At least one professor welcomed the news of Matory’s departure. The anthropologist’s longtime antagonist, law professor Alan M. Dershowitz, a fierce defender of Israel, said that he was “thrilled” that Matory was leaving.

“I think it’s the best thing that’s happened to Harvard in a long time,” he said in a phone interview yesterday. “Privately, there’s a real sense of exhilaration and relief that this man is no longer a blot on our community.”

LIGHTNING ROD

Matory has made his mark on the Faculty of Arts and Sciences as one of Harvard’s most vocal critics of Israel and for his role in campaigning for Summers’ ouster.

“Is it anti-Semitic to ask why the Palestinians should pay the price for the ghastly crime of the Germans?” Matory wrote in a Crimson opinion piece last September. “Why were the property rights of the German perpetrators sacrosanct and those of the guiltless Palestinians adjudged an acceptable casualty?”

Last November, he submitted a motion at a Faculty meeting, asking his colleagues to commit themselves “to fostering civil dialogue.” He connected what he said were the University’s policies towards Israel with a greater denial of free speech at Harvard.

The Faculty ultimately rejected his motion.

Before that, Matory had become one of the most vocal faculty critics in the bid to topple Summers, and had strongly criticized the president for his comments on the scientific aptitude of women.

“I will not let Larry Summers determine that this will become a place where social Darwinism is the leading ideology or leading practice,” Matory told The Crimson in 2005.

In that case too, Matory spoke out against what he perceived as pro-Israel bias, condemning Summers for saying that professors calling for a divestiture of Israel were “anti-Semitic in effect, if not in intent.”

DANGER FOR DIVERSITY?

Although the move represents a professional and financial raise, Matory said that he did not want to leave Harvard.

“Harvard has the ability—the financial ability—to do right in a way and to a degree that no other university can,” he said. “But it doesn’t.”
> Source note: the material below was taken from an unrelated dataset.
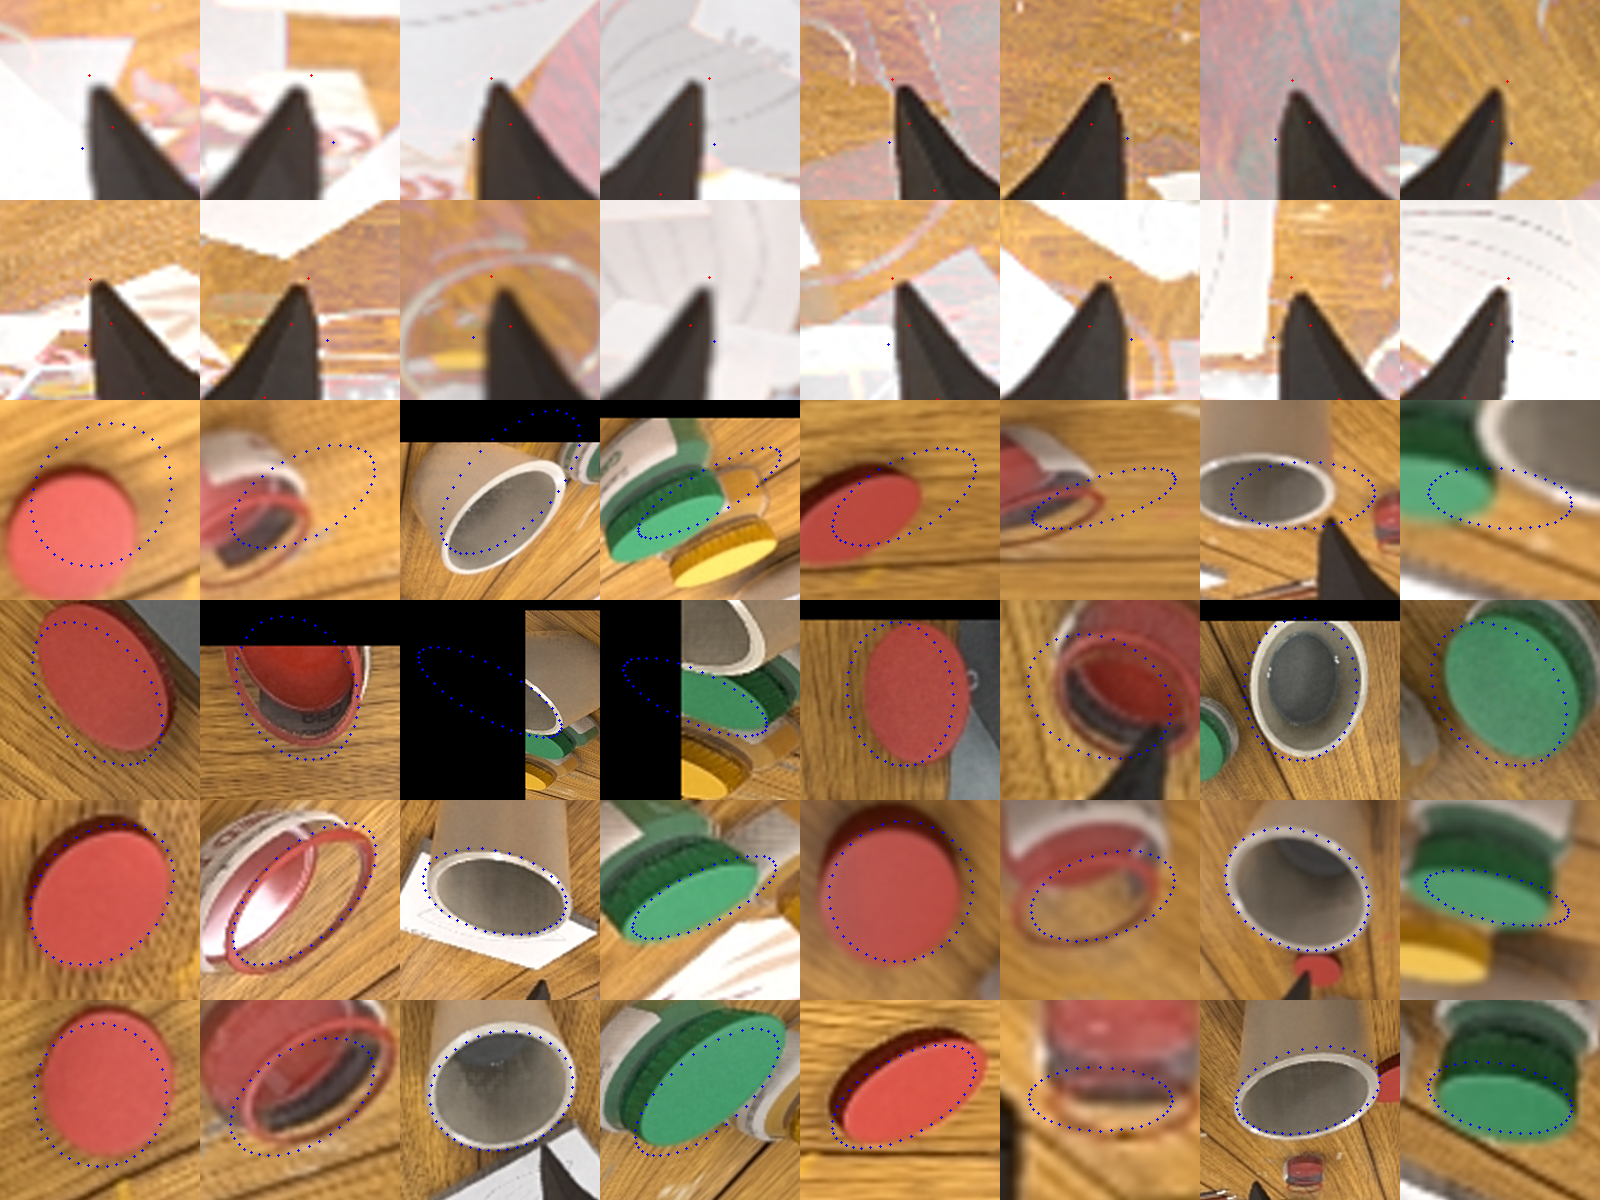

In light of diversity dean Lisa L. Martin’s departure from Harvard, he said he thought that Smith was not committed to hiring a diverse Faculty.

“Maybe there is a pattern,” he said. “Maybe Dean Smith doesn’t seem to have found a way to commit himself to this principle as of yet.”

Smith declined to comment on the nature of the Faculty’s offer or Matory’s decision to leave.

Black professors are “terribly underrepresented” in the Faculty, Matory said.

Matory is one of a few prominent black faculty members to leave Harvard unhappily in the last six years, including religion professor Cornel West and economist Caroline Hoxby,.

But that is not the only gap in diversity that Matory said he is worried about.

“The structure of hiring and promotion at Harvard militates against the hiring and promotion of people who care about being married,” he said, adding that Harvard failed to secure a job for his wife who holds a master’s degree from the University.

Matory said that his perspective in anthropological work changed when he got married, and changed again when he had children, and that a range of perspectives is essential to maintaining a great university.

Although he is a tenured Harvard professor, Matory said he is facing financial difficulties.

“We don’t take vacations,” he said of his family. “We don’t have the money to take vacations.”

Matory could have left at the end of last spring, his colleague Herzfeld said, but decided to stay because he is teaching the graduate proseminar which is required of all social anthropology graduate students.

“He is a man of great principle,” Herzfeld said.